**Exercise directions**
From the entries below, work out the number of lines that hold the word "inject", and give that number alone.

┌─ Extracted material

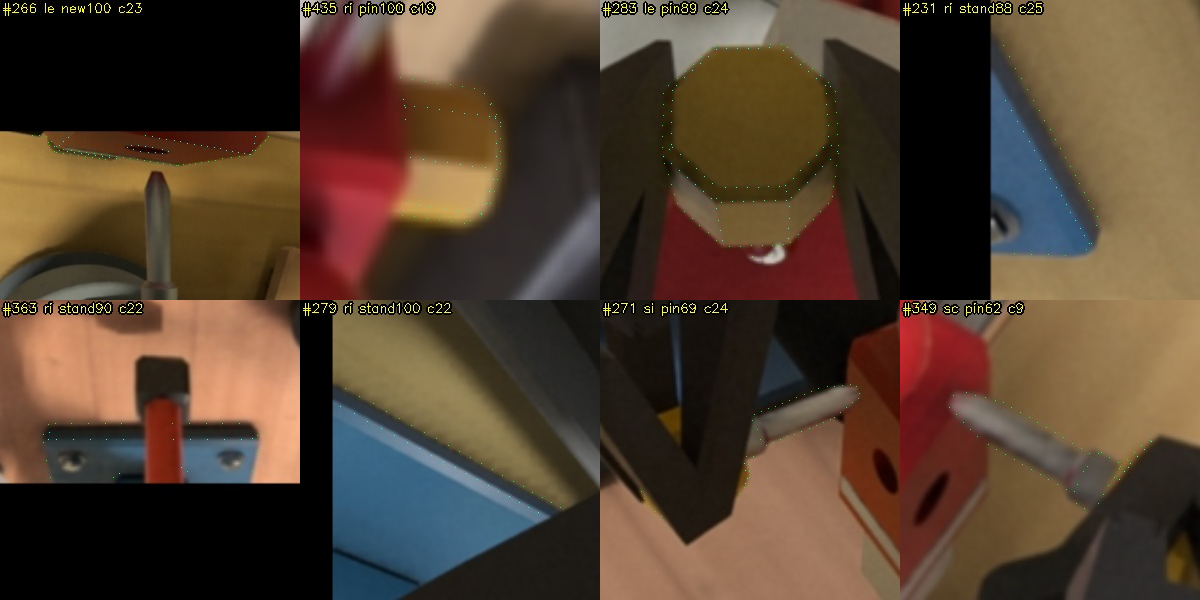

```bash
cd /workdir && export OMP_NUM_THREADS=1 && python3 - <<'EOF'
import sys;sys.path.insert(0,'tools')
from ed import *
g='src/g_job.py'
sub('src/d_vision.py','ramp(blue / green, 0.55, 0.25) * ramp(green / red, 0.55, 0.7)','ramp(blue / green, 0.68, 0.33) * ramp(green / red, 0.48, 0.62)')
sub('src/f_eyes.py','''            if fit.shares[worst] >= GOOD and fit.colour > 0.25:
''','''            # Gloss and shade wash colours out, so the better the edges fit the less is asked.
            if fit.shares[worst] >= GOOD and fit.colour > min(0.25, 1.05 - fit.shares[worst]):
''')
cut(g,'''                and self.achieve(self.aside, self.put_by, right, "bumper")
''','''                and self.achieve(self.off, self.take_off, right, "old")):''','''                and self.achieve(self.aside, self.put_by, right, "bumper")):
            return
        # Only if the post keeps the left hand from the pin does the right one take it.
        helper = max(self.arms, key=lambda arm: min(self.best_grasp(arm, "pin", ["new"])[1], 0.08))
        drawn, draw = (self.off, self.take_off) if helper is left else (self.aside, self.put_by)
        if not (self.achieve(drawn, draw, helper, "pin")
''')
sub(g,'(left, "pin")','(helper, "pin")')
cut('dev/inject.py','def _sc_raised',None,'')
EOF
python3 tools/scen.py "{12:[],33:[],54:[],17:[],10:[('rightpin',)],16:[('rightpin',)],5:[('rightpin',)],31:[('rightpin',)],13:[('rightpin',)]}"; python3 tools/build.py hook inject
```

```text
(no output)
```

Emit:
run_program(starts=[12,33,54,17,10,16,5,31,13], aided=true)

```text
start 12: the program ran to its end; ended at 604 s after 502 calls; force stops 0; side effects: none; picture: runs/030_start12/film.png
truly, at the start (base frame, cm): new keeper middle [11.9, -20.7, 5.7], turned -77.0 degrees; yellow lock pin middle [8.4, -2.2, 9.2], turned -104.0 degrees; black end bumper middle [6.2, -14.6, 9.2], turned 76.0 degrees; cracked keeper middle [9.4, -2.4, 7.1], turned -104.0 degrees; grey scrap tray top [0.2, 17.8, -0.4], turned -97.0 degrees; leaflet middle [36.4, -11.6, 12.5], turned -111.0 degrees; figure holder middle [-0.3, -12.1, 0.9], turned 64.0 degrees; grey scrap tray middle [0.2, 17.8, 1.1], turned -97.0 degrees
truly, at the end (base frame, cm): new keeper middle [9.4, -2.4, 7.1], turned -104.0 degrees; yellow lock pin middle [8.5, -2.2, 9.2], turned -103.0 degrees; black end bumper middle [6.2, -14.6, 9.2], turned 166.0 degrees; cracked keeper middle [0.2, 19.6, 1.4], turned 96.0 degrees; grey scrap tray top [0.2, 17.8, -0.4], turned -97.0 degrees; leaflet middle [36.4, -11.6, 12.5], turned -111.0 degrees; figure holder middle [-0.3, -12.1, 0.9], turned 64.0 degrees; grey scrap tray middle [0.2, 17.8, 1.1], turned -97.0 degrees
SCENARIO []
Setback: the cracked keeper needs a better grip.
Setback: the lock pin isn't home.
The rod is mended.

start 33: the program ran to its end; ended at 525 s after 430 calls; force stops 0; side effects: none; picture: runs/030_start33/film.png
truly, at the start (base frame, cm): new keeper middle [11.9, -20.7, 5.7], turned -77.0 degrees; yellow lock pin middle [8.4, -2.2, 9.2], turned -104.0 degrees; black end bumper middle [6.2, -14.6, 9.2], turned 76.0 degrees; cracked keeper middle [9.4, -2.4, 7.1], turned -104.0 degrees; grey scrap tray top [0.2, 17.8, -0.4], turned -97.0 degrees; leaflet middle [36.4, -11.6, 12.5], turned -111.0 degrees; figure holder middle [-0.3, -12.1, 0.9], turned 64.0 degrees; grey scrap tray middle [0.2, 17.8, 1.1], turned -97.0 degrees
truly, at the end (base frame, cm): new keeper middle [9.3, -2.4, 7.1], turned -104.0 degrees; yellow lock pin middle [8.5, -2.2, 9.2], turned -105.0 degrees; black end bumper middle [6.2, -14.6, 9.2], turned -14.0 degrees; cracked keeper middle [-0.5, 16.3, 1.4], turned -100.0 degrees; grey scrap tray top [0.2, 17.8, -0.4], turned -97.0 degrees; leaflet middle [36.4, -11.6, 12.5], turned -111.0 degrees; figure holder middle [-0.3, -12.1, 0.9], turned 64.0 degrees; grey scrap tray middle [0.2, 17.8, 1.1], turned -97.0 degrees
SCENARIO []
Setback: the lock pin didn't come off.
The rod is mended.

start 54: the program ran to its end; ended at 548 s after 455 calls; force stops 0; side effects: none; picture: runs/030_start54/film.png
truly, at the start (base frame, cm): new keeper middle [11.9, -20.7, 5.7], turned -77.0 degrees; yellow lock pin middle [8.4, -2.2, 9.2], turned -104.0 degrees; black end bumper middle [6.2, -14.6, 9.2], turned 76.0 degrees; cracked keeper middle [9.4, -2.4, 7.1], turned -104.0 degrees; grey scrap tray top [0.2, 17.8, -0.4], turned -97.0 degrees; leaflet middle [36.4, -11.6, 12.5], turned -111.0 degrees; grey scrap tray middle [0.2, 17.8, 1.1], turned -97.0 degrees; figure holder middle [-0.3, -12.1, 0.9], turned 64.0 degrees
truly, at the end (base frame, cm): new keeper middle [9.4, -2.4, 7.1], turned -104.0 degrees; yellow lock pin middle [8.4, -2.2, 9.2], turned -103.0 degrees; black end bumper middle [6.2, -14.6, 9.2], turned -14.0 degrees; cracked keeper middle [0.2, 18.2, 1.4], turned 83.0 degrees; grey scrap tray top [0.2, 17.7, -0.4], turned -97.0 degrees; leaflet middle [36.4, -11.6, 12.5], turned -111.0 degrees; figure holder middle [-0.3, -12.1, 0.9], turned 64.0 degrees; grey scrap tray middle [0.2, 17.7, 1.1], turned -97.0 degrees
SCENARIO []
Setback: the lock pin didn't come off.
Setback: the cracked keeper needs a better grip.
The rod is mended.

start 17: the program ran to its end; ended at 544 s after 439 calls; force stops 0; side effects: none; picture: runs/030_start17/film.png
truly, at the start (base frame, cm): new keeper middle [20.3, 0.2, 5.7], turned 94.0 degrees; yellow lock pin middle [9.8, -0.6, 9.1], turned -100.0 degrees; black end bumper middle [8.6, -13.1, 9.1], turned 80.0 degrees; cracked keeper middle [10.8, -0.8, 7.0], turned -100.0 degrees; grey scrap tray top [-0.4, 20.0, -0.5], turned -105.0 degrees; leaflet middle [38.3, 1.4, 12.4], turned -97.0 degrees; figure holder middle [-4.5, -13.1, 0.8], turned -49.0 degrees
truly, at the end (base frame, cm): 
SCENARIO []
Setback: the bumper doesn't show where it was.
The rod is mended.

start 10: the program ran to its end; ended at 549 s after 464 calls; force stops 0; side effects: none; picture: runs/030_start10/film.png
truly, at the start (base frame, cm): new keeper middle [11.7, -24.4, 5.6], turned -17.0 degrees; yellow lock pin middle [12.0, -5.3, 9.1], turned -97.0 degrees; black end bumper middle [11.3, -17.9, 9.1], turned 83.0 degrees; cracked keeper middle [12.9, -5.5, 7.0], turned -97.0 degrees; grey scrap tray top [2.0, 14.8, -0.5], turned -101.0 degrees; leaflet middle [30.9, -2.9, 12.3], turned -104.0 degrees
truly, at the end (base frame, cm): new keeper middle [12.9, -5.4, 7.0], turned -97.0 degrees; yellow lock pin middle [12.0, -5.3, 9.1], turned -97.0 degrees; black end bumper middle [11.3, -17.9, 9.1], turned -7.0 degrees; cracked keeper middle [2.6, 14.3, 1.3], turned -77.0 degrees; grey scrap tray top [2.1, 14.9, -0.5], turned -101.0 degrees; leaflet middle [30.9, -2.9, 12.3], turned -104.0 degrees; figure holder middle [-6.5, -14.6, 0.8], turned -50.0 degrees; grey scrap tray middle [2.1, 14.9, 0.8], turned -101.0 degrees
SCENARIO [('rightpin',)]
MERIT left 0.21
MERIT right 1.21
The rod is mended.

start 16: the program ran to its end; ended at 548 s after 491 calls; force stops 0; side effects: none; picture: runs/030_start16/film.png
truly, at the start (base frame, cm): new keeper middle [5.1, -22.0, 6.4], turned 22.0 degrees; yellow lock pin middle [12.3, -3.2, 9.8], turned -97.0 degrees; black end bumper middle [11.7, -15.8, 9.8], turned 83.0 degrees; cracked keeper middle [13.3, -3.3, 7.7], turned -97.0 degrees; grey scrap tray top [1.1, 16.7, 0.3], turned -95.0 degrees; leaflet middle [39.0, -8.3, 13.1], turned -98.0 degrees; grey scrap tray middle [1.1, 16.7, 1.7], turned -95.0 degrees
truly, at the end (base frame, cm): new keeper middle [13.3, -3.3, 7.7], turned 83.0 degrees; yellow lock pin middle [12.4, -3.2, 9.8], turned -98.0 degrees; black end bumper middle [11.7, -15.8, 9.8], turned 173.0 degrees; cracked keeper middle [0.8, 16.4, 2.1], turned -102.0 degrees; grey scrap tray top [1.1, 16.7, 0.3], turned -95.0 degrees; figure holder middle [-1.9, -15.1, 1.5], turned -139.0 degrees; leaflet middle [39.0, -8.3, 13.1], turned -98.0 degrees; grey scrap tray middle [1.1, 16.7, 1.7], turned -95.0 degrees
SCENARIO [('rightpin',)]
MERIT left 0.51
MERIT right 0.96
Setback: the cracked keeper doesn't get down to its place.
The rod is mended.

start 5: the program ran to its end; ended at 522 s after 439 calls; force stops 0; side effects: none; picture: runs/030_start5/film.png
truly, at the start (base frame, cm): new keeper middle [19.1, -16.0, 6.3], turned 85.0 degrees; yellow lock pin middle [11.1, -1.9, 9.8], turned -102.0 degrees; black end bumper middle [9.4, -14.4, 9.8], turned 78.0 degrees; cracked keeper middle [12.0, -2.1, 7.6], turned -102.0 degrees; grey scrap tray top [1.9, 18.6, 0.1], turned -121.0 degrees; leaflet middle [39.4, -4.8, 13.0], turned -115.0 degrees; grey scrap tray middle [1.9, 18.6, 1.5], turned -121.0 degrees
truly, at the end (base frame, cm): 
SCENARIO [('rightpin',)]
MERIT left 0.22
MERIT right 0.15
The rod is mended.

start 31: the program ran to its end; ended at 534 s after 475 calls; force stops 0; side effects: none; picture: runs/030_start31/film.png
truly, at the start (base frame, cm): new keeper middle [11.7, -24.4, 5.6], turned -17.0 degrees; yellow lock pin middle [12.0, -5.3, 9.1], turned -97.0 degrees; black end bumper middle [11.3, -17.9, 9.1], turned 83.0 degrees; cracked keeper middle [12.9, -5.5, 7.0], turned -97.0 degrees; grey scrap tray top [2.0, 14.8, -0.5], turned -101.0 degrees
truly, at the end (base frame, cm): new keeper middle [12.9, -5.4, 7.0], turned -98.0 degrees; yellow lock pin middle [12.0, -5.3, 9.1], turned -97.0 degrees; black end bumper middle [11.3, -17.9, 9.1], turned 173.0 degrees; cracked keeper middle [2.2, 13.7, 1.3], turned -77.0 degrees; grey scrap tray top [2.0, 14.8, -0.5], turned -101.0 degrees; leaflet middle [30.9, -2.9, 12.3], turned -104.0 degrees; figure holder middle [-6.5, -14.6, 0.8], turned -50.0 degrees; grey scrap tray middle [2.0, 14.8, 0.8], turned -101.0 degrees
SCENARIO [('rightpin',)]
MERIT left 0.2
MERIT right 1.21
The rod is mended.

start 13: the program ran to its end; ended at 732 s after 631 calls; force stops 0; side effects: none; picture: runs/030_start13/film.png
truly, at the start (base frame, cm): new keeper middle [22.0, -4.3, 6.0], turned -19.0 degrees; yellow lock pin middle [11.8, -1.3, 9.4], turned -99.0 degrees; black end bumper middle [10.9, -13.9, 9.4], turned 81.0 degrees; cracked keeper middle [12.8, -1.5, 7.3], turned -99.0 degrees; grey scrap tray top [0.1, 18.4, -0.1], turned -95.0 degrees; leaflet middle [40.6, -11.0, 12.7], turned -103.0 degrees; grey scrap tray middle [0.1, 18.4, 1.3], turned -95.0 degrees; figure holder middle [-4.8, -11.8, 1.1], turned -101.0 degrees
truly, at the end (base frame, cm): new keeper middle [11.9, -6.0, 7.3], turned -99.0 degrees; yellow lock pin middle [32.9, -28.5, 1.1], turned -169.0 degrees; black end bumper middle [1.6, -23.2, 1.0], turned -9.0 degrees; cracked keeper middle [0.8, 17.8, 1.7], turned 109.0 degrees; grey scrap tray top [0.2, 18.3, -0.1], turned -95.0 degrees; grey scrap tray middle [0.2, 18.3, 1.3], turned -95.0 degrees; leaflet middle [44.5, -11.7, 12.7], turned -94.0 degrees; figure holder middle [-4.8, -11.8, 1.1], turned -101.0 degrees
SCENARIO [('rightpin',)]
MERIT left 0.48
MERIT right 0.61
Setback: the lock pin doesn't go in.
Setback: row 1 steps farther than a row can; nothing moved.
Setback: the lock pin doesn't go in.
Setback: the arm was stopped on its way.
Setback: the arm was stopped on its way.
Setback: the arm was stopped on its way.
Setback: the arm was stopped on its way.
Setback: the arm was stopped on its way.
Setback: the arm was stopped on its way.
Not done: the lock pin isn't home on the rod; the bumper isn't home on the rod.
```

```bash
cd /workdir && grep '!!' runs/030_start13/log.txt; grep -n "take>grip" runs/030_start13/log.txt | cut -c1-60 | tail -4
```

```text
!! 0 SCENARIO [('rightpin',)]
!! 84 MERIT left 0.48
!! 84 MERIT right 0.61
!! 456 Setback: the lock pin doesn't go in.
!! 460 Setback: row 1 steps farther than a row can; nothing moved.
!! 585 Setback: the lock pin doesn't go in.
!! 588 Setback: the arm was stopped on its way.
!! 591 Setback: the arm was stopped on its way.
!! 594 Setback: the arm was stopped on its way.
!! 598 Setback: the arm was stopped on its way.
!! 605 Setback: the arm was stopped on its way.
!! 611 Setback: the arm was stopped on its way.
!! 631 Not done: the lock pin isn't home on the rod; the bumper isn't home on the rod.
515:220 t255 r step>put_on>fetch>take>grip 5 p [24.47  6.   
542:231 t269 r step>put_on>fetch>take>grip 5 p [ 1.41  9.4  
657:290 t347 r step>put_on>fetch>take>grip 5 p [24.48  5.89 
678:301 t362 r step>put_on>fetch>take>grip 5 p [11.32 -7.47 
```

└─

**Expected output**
2